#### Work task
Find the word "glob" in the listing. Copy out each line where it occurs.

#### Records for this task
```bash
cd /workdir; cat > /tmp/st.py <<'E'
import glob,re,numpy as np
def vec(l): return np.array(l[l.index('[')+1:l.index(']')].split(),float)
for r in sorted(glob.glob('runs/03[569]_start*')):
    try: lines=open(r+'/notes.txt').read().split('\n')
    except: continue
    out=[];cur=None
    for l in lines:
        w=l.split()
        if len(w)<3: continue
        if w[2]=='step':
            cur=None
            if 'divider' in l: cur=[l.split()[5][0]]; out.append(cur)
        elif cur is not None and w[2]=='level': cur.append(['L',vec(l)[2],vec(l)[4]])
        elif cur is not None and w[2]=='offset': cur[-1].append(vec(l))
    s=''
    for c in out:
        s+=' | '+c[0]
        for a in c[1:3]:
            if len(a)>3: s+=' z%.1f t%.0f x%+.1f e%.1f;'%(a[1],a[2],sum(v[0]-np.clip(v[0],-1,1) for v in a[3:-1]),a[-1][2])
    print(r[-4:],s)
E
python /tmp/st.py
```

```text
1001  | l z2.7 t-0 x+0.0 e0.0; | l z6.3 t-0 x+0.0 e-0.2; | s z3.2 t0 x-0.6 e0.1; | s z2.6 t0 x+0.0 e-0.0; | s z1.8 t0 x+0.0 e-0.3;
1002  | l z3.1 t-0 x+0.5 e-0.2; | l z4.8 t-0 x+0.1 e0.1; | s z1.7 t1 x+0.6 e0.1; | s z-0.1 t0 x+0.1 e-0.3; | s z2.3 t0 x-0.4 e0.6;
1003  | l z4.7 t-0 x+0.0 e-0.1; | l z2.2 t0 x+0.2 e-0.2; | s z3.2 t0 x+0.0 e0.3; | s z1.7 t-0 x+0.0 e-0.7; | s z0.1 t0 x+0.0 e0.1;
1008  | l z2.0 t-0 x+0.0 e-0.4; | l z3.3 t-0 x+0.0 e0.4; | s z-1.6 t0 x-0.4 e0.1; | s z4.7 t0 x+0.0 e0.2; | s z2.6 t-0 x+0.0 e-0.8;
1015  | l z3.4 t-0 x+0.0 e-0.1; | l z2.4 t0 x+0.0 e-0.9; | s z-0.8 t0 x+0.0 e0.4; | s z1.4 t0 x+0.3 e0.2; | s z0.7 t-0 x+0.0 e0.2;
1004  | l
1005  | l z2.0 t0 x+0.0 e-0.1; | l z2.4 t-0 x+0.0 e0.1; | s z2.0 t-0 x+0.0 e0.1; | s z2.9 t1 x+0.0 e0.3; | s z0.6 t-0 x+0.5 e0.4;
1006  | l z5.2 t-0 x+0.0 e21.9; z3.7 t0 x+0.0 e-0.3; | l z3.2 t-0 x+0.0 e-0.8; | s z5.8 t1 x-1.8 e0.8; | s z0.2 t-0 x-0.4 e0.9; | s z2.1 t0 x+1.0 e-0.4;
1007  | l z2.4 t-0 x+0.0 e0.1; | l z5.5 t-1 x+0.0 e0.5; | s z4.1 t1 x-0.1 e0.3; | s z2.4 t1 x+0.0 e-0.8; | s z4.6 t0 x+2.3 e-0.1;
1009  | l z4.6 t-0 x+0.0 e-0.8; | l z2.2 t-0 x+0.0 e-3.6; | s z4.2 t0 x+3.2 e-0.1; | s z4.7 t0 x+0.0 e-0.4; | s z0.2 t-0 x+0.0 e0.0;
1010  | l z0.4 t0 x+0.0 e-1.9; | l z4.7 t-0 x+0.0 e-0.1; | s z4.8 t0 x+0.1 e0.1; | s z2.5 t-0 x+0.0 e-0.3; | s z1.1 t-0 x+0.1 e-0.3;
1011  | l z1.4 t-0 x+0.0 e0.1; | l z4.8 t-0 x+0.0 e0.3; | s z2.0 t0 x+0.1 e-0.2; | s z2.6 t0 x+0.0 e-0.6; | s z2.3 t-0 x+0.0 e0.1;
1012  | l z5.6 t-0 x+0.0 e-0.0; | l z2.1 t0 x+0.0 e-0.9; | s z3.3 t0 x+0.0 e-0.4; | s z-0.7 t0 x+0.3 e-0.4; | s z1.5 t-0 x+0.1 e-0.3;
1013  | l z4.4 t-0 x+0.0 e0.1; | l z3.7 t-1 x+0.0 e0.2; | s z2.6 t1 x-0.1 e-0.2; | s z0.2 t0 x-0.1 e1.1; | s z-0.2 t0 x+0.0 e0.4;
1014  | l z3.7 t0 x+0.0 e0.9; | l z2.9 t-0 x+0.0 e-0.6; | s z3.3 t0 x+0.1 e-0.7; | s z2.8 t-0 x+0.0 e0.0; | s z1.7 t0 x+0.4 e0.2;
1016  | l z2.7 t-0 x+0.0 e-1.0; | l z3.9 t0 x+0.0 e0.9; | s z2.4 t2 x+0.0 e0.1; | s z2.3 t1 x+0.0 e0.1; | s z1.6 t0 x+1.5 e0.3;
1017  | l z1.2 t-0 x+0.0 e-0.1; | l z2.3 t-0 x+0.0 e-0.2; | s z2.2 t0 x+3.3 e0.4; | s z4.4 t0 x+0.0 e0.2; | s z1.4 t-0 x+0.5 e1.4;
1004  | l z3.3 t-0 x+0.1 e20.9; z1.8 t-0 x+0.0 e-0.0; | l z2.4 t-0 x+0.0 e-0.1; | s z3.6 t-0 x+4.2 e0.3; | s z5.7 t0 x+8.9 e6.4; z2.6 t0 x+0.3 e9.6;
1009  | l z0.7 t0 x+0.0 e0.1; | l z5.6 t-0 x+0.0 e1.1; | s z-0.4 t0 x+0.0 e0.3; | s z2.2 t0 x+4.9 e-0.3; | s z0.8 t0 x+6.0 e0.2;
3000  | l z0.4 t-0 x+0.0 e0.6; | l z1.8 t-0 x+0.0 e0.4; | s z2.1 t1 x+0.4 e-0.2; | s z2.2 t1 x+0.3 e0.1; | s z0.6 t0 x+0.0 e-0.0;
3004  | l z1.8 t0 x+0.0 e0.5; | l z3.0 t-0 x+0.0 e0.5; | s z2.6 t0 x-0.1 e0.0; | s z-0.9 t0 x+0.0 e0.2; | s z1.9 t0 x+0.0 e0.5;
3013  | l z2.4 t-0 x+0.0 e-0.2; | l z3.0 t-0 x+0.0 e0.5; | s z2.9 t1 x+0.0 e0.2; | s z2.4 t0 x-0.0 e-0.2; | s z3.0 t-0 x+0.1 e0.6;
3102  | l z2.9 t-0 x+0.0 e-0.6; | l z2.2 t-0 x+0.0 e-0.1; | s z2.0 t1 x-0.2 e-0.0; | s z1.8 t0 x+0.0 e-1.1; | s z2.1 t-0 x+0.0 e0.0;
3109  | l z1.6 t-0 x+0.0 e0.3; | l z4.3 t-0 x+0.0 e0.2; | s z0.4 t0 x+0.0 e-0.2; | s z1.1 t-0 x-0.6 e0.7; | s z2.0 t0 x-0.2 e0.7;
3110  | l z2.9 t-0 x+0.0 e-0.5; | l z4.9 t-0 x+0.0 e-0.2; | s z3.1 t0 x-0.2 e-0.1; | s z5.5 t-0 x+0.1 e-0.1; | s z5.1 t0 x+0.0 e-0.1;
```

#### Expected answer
import glob,re,numpy as np
for r in sorted(glob.glob('runs/03[569]_start*')):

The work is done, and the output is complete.